И такие приметливые ко всему придворные, сразу же вспомнили, что герцог при прибытии
– Герцог определённо намекает на то, что король как никогда слаб. – Одного кивка в сторону герцога, достаточно для того чтобы узреть тайные помыслы одного из главных приверженцев герцога, графа де Ситуасьона.
– Ну а как же Кончини? – постукивая указательным пальцем по своему колену, выражает сильную обеспокоенность, товарищ графа по столу и по дивану – барон де Арманьяк.
– Это вопрос не простой и надо подумать. – Поправляя шарф на шее, граф слишком удушающе смело указывает барону на свои ожидания насчёт будущего Кончини. И трудно сказать, до чего бы могли дальше додуматься (куда уж дальше) все эти и другие мнительные придворные, если бы им вдруг не припомнился предваряющий этот герцогский проход, взаимный обмен взглядами между герцогом де Гизом и мадам де Ажур.
И хотя приверженцы конспирологической версии (однозначно в душе, да и так заговорщики), ни в какую не желали соглашаться ни с какой другой версией, кроме своей заговорщицкой, где была указана другая подоплёка появления хромоты у герцога, всё же, как бы они не хмурились, болезненные удары их спутниц им локтями в бок, («Смотри подлец! Даже герцоги способны на деликатность обхождения», – очень уж требовательны к своим спутникам, такие охочие и не только до драгоценностей, придворные дамы) разволновавшихся от уже своих видений и представлений этих пикантных подоплёк, склонили-таки этих суровых вельмож к той версии, на которой настаивали их спутницы.

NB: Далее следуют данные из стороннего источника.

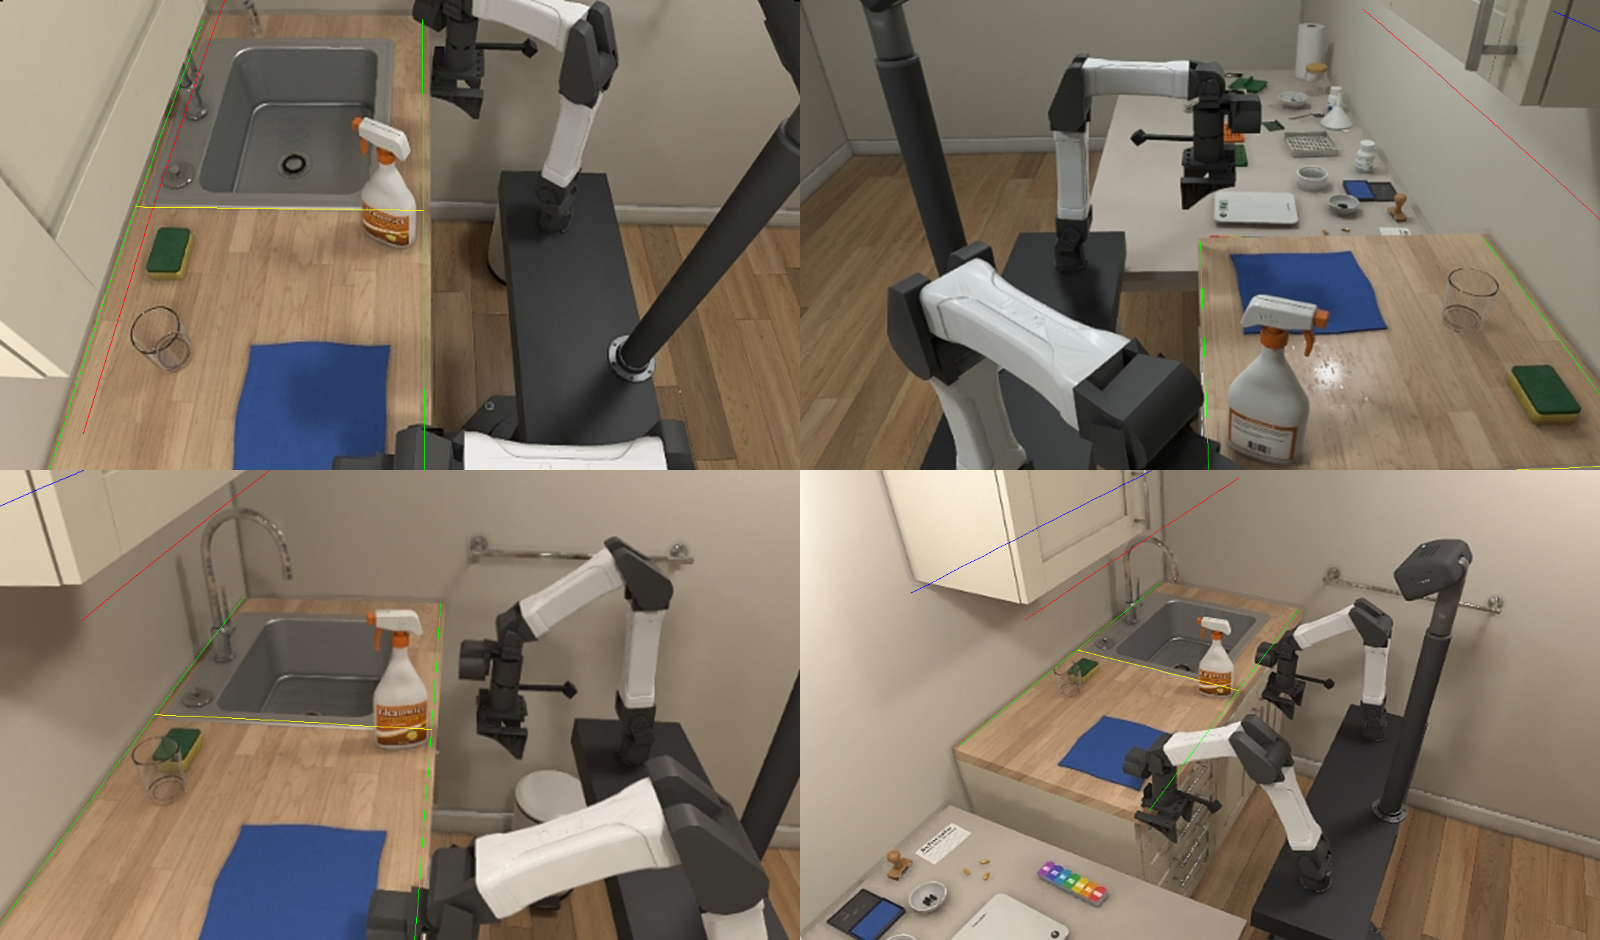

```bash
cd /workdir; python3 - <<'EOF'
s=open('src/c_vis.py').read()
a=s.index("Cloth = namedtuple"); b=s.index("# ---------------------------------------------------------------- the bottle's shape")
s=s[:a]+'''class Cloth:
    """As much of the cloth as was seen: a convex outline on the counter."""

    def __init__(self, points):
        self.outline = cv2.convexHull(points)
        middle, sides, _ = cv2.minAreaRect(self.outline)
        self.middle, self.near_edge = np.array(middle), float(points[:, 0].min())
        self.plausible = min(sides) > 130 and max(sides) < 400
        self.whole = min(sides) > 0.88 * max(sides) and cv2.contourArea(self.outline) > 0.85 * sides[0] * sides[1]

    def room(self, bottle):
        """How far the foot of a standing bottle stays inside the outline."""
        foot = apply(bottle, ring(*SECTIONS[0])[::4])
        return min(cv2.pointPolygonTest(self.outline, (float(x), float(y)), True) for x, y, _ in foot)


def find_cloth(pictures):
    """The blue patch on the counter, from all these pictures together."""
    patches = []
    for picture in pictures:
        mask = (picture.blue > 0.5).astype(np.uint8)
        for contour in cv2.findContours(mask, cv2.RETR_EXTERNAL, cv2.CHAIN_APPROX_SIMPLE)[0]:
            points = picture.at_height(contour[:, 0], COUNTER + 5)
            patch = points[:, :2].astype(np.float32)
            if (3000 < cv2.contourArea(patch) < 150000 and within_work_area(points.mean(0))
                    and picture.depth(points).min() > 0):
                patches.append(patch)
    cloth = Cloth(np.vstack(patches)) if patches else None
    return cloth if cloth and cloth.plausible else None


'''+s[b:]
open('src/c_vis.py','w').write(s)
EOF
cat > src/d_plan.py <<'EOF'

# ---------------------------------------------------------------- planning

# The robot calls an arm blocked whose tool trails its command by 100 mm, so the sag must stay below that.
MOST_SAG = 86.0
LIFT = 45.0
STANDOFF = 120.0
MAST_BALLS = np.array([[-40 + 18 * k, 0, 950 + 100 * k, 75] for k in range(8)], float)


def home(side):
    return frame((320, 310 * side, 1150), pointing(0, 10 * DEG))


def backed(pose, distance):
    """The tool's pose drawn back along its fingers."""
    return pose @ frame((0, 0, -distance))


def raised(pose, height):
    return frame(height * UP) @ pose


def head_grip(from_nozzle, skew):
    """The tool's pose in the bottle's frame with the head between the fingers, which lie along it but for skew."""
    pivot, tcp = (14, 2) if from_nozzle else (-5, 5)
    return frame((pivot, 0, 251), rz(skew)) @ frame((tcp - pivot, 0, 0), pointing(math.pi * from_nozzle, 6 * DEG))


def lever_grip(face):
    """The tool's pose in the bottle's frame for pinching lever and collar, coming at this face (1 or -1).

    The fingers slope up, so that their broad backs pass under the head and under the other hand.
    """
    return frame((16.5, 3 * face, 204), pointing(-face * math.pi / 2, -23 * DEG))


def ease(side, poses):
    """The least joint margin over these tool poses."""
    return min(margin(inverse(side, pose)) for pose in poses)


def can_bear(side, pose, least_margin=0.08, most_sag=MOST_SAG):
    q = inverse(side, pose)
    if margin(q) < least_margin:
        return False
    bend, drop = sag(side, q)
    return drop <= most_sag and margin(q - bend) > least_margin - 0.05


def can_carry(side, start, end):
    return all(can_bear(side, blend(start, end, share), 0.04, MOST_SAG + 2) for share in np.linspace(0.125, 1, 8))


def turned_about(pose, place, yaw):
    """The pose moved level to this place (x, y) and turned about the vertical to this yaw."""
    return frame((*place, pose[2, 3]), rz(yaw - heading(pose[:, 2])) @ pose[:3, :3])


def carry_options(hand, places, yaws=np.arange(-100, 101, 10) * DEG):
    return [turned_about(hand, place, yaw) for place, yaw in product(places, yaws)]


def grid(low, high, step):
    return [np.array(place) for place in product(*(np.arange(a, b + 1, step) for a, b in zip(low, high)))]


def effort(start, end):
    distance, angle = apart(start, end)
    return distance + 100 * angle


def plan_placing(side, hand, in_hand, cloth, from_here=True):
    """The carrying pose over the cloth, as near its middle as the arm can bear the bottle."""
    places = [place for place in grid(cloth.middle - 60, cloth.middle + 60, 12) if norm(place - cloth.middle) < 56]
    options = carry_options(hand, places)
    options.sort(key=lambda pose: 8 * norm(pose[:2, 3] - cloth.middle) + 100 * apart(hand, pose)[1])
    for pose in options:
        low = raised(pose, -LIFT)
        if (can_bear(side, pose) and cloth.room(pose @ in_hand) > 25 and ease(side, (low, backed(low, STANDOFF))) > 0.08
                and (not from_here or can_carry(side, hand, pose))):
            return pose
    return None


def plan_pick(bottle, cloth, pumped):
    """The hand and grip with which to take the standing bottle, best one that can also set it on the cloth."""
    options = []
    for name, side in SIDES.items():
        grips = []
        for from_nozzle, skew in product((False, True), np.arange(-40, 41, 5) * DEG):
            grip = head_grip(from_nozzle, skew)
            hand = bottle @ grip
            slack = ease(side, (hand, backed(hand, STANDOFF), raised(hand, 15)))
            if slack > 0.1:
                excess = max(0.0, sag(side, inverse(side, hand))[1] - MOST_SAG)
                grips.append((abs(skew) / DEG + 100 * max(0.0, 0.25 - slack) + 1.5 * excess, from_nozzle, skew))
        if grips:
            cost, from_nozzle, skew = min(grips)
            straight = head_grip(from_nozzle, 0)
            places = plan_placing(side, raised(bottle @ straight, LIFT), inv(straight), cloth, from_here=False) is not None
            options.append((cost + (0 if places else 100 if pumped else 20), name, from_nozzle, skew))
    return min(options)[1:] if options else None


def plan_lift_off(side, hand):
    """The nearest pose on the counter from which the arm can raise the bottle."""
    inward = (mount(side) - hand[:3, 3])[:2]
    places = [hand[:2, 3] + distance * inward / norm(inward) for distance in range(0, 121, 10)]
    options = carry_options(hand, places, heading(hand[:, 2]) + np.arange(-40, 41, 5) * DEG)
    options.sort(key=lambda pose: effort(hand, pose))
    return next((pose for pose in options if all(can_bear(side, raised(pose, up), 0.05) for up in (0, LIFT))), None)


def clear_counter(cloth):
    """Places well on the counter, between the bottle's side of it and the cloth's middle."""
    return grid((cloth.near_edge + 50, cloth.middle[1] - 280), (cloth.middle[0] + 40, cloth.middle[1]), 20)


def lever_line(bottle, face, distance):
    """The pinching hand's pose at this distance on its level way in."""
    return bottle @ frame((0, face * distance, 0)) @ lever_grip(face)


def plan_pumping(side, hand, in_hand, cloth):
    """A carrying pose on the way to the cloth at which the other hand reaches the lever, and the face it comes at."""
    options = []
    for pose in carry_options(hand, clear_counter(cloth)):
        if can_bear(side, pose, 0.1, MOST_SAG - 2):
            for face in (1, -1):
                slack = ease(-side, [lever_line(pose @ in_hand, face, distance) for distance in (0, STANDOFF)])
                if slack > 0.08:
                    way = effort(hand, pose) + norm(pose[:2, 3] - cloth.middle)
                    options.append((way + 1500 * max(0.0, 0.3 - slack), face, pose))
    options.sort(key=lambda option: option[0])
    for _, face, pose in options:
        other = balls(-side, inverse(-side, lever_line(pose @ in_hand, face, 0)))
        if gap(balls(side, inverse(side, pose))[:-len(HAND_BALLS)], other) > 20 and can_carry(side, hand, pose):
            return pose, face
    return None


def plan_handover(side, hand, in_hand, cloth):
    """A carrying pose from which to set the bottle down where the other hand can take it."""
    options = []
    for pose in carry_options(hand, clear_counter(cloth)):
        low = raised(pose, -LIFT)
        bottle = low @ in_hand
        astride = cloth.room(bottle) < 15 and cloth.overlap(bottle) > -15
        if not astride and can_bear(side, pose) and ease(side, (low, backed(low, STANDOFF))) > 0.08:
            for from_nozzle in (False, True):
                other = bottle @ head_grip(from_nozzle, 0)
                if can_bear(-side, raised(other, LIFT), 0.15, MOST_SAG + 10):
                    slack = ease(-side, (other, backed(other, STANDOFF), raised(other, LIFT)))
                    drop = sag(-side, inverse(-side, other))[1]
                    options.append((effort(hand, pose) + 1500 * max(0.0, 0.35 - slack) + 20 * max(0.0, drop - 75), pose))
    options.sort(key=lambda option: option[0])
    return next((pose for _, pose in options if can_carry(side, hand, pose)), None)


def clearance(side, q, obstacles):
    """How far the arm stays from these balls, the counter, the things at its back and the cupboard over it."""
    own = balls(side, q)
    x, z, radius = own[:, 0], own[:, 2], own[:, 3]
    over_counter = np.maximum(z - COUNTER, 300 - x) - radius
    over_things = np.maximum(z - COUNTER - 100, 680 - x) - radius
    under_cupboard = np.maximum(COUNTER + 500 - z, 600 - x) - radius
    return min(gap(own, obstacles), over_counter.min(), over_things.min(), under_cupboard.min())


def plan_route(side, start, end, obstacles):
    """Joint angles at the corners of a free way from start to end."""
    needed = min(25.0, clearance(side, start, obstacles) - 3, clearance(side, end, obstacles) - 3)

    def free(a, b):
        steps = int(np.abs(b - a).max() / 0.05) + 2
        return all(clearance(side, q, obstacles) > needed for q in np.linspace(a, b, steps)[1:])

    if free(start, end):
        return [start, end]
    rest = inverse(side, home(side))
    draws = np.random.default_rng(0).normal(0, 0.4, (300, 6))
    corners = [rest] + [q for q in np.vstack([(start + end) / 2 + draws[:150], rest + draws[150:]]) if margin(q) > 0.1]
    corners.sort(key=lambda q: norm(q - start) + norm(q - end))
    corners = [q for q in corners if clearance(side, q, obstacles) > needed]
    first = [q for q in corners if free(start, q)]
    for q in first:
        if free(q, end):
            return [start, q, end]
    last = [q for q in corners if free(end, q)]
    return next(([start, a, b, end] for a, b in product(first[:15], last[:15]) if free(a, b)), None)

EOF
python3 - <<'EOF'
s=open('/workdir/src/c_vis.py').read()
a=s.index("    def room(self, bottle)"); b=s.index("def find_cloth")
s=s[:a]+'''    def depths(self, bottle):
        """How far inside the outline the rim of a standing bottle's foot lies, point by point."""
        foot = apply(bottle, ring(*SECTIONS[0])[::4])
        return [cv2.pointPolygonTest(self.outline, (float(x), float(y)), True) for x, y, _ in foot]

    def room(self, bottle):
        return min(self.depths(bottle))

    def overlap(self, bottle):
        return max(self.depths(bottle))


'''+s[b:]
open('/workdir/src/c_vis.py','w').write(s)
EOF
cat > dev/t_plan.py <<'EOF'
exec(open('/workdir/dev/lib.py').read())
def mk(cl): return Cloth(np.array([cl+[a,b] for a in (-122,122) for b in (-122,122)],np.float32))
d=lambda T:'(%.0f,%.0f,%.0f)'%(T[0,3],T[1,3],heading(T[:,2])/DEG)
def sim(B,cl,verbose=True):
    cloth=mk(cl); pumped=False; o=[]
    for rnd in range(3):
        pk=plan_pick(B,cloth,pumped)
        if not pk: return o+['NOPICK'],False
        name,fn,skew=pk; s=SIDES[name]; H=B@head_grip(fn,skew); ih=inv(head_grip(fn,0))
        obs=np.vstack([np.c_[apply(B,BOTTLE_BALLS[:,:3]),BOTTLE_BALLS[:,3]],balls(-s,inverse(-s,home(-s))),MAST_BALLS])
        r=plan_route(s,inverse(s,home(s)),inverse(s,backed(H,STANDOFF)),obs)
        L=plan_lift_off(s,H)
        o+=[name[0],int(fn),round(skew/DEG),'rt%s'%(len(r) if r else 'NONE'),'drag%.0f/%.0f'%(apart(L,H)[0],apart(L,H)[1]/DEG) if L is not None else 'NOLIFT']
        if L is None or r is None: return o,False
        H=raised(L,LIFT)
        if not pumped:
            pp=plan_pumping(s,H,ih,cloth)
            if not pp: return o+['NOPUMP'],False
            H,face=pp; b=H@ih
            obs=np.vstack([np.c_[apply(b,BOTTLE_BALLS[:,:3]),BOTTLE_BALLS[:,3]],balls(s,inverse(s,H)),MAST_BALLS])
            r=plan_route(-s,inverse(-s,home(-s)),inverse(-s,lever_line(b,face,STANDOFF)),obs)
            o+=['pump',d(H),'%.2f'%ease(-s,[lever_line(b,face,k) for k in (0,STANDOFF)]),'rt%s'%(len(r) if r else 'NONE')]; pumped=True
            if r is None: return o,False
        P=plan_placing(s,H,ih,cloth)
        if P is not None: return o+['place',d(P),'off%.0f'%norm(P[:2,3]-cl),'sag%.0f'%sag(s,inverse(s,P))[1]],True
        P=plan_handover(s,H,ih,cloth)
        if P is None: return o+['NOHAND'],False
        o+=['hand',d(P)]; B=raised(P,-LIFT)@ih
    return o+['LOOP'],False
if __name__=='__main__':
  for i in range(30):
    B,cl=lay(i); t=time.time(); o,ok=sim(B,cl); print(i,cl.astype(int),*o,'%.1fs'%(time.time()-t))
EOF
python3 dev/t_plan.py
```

А находящиеся уже в пылу и трепете, от своих на грани неприличия представлений, герцогини и маркизы, и даже баронессы, умея заглядывать дальше, сопоставив слишком уж непристойные взгляды герцога и смелые ответные виды мадам де Ажур, которая все знают на что она способна, теперь-то, наконец-то, увидели всю неприкрытую правду жизни, со своей несдержанностью естества де Гиза. В котором его природа, забыв все правила церемониала, в юношеском порыве, взяла и восстала против сдерживающих её в рамках благопристойности титулов и регалий герцога. Где даже зрелый возраст герцога ничего не смог поделать и так сказать, подвёл герцога на хромоту. Что для части одержимых любовью придворных, уже совершенно невыносимо видеть, и они начинают ёрзать на своих стульях, пытаясь хоть как-то обратить на себя внимание, хотя бы заволновавшихся баронесс.
Между тем Генрих Анжуйский, испытывая по отношению к герцогу де Гизу сходные с ним чувства (так что у них было много чего общего), в которых он, как и все придворные, придерживался одной главной линии – сдерживаться и до поры до времени не переступать через себя (вот когда можно будет переступить через труп поверженного врага, то они сами себя переступят), с сомнительным удовольствием и с задумчивым взглядом поглядывал на сидящего в первых рядах господина де Люиня. И, конечно, Генрих, в другой раз и не посмотрел бы на этого, не ясно, что за важная птица господина, но сегодня его зад, оказавшись на совершенно неотёсанном стуле, выказывал свою крепкую придирчивость к этому стулу, который такой-сякой, а не гладко ровный, уже не раз позволял себе грубости по отношению к задней части Генриха.